November 6th, 2014 by twilson

An array of programs will make learning time fun at Catawba County Library during November.

Free ESL classes for adults begin Monday, Nov. 10 at St. Stephens Branch. Cindy Lee Scala of Hickory will lead the sessions from 5:30 to 7:30 each week through Dec. 29. Participants should pre-register at the branch or call 466-6821.

Historian Gary Freeze continues his lecture series at Catawba County Library at 6:30 p.m. Tuesday, Nov. 11, with a talk on the Baby Boom generation and their impact on life in Catawba County. The free program will be held in the auditorium of Main Library in Newton and the public is cordially invited.

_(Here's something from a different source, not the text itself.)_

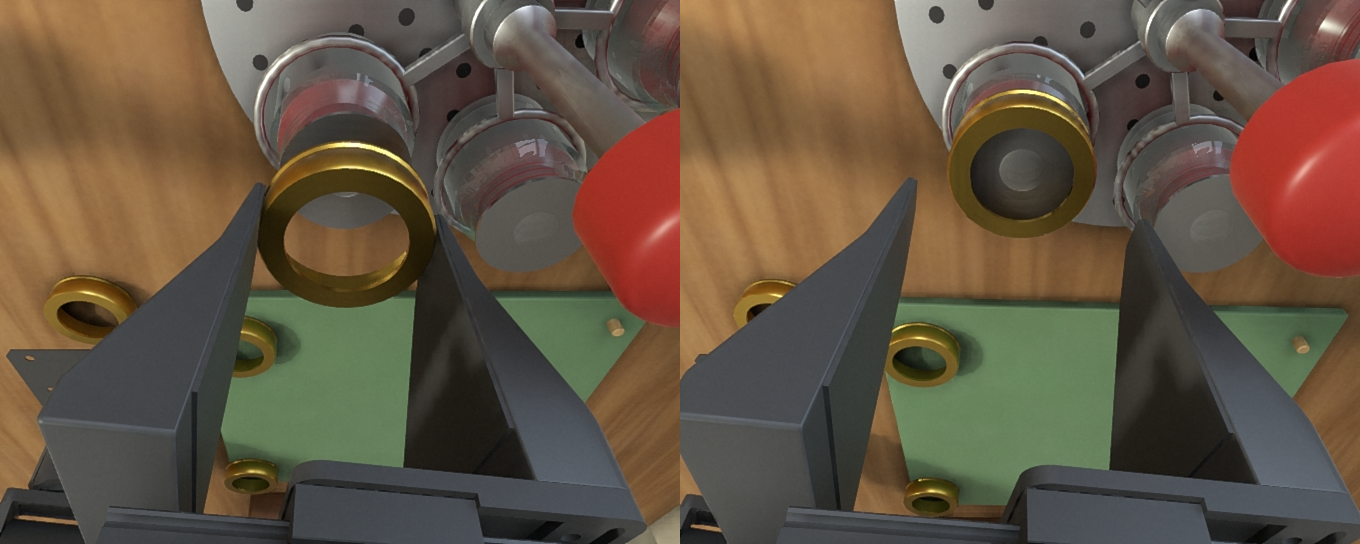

Adults will gather at Conover Branch on Nov. 12 to learn more about tailgate snacks. The “Cookbook Club” begins at 4 p.m. that Wednesday and reservations are required. Sign up at 466-5108 and be sure to bring your favorite tailgate snack (and recipe) to share.

School-aged children are invited to “Please and Thanksgiving,” a program about the faith- and family-focused American holiday at 5 p.m. Tuesday, Nov. 11 at Newton. Children will learn etiquette and how to properly set a table. A craft time will be included.

School kids will also hear pumpkin stories and learn more about the math of mixing and the science of cooking at a “pumpkin STEM” program Nov. 18 at Newton. The fun begins at 5 and participants will enjoy a pumpkin dish. More information is available in Youth Services at 465-8668.

Teen scribes will want to be part of a writing group on Nov. 18 at Conover Branch. Writers aged 12-18 are invited to hone their talent with writing prompts starting at 6 p.m. More information is available at 466-5108.

That same Tuesday evening, January Costa of Lincoln County will share her expertise in archaeology and regional history with a free program focused on a dig at Holly Bend in Mecklenburg County. Older students and adults will gather at 6:30 p.m. at the Maiden Branch.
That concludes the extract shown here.